Pero se podría decir que en esa situación en que la gracia soplaba por todos lados y abría algunas flores por aquí, por allá y más allá, algo muy grande y muy bonito estaba por acontecer como desenlace de esta siembra semibien recibida por toda parte. Y el desenlace es exactamente el hecho de que un joven de familia senatorial, es decir, de familia noble, patricia, San Benito, con un inmenso llamado divino para su obra tan especial, resolvió darse totalmente. La gracia le dijo: “Hijo mío, yo te quiero y te quiero por entero. ¿Tú te das por entero?” Y él respondió: “Sí, yo me doy por entero.”

Pero, para darse por entero, la experiencia mostraba que él no podía quedarse en medio de esa mezcla de barbarie y de cultura romana decadente en la cual se encontraba Europa. Él entonces se retiró a un local, a fin de allí vivir solo. ¿Por qué? Para ser santo. San Benito probablemente no notaba que él era el árbol del cual brotarían todas las semillas que serían esparcidas por Europa. Ese es el hecho benedictino.
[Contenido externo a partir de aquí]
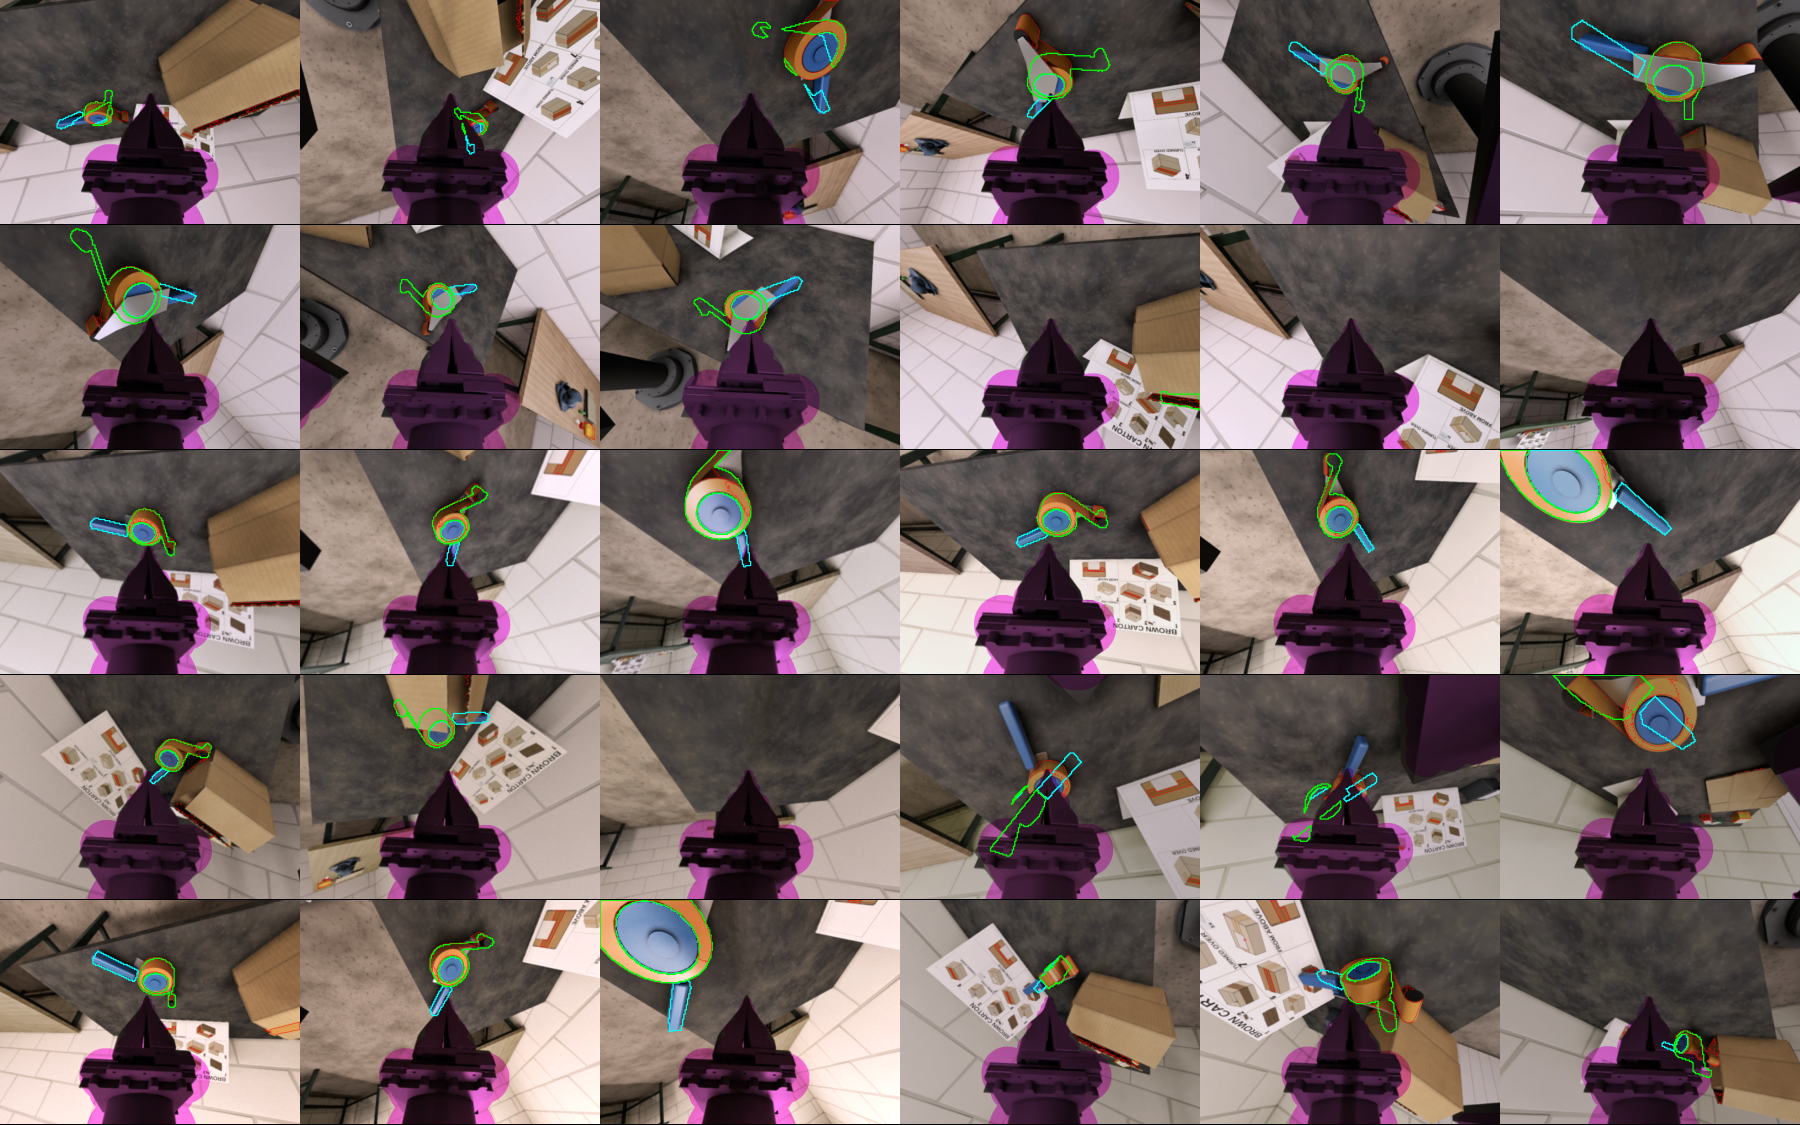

Y él fue solo, a fin de ser sólo de Dios y de Nuestra Señora, a un lugar completamente yermo donde no hubiese nada que perturbase su completa entrega a Nuestro Señor, y allí entregarse a la devoción, a la meditación y a la penitencia, para que la gracia tomase cuenta cada vez más de su propia persona.

A través de San Benito, Dios tomó cuenta enteramente de Europa

Podemos imaginarlo joven – como consta que era –, de buena presentación, bien dotado, con los predicados de una familia senatorial, aunque despreocupado de todo eso, no pensando en sus dotes ni cómo sería conmovedor en esa gruta o en ese castillo de grutas, o palacio silvestre de grutas en el cual se embreñó – donde cada gruta daba abertura hacia otra como en un palacio un salón da acceso a otro – no estaba pensando cómo era conmovedor ver el aislamiento de un joven con la figura y los antecedentes suyos, con las posibilidades que él tenía, renunciando a todo y entregándose a Dios. Porque no pensaba en sí, sino en Dios.

En esa soledad, él comenzaba, por lo tanto, la vida de virtud que haría de su alma el elemento modelador de toda una familia religiosa, que se prolonga hasta hoy y se prolongará hasta quién sabe cuándo. Tengo la vaga idea de haber leído que la Orden benedictina tiene más de dos mil santos canonizados. Eso sin hablar de otras órdenes religiosas que son de origen benedictina, pero toman la regla de San Benito y le dan otras acomodaciones e interpretaciones, son otras vocaciones dentro de la Orden Benedictina: Trapistas, Cistercienses, Olivetanos y otros ramos más.

San Benito cuidaba apenas de darse enteramente a Dios. El Creador tomaba cuenta enteramente de él, para a través de él tomar completamente cuenta de Europa.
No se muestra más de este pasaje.